Chapter 10: Establishing the Price - Pricing Factors Flashcards
How can risk premium be defined?
The expected ultimate cost in claims of the risk being accepted, including an allowance for the degree of uncertainty
Essentially it is the amount required to pay claims
What is a claims run-off?
Changes in claims reserves or claims being re-opened due to more information becoming available or court rulings on liability
What are latent claims?
Claims that takes many years to be reported. An example is mesothelioma from asbestos - some claims are being made for incidents which occurred 40-50 years ago.
Also called long tail claims
Similar to INBR but much more time has elapsed
What is meant by INBR?
Incurred but not reported
Estimated reserves based on expected claims for events that have occurred but not yet been reported to the insurer
How should claims data be adjusted to reflect exposure?
They should be adjusted to reflect exposures today. Claims data is historical and must be viewed within that context
For example in many industries technological advancements have automated some processes which previously would have been risky therefore it would not be accurate to price the risk based upon historical claims
What is claims farming?
Where a company (eg claims management company) or person encourages another to make a claim
What are the 4 main factors to take into consideration when setting the price?
- Risk premium (claims payments)
- Expenses
- Profit
- Taxes and levies
What are the two categories of expenses?
Fixed and variable
What is the difference between fixed and variable expenses?
Fixed expenses are the same cost for every policy, whereas variable expenses may change with the size of the risk
What are some examples of variable expenses?

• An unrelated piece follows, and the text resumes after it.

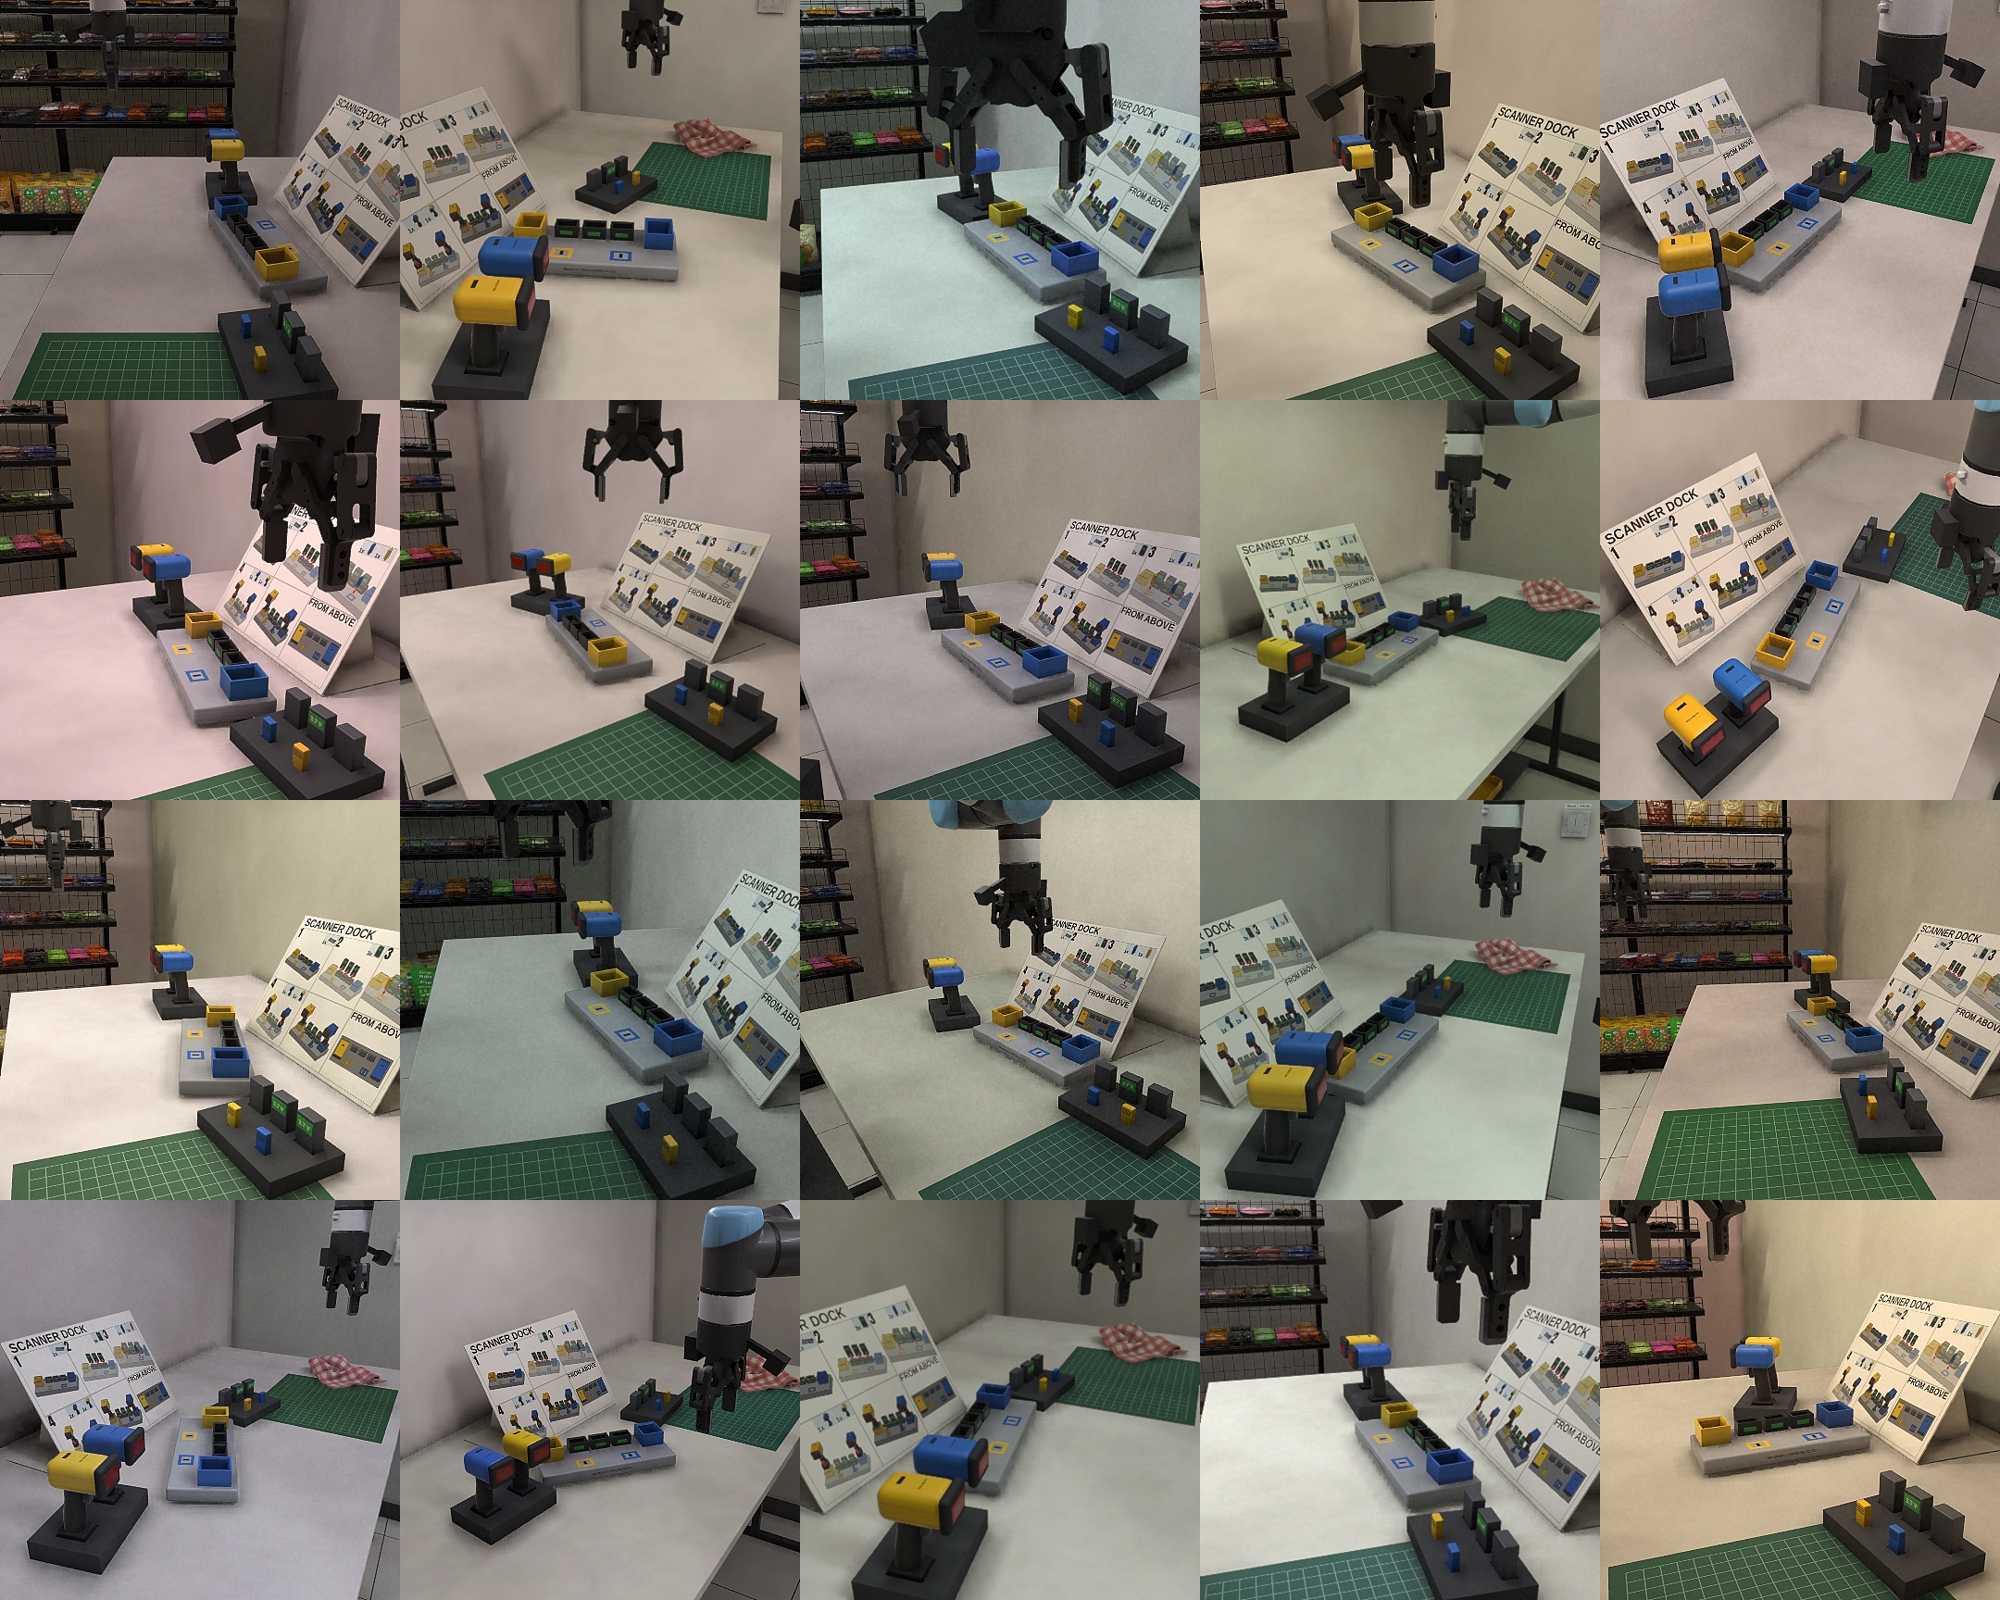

Underwriting Risk management/surveys Commission Claims handling Risk management funds Low claims rebates
What is meant by return on capital employed?
The profit as a percentage of the capital employed
What is investment income?
Insurers control a large amount of capital in the common pool. Whilst they must retain certain levels of reserves they can also invest some capital, usually in low risk areas, which gives them another source of income
What is meant by “underwriting result” and what measures this?
The actual profit or loss of the insurer without taking investment income into account, as measured by the combined operating ratio
What is the combined operating ratio (COR)?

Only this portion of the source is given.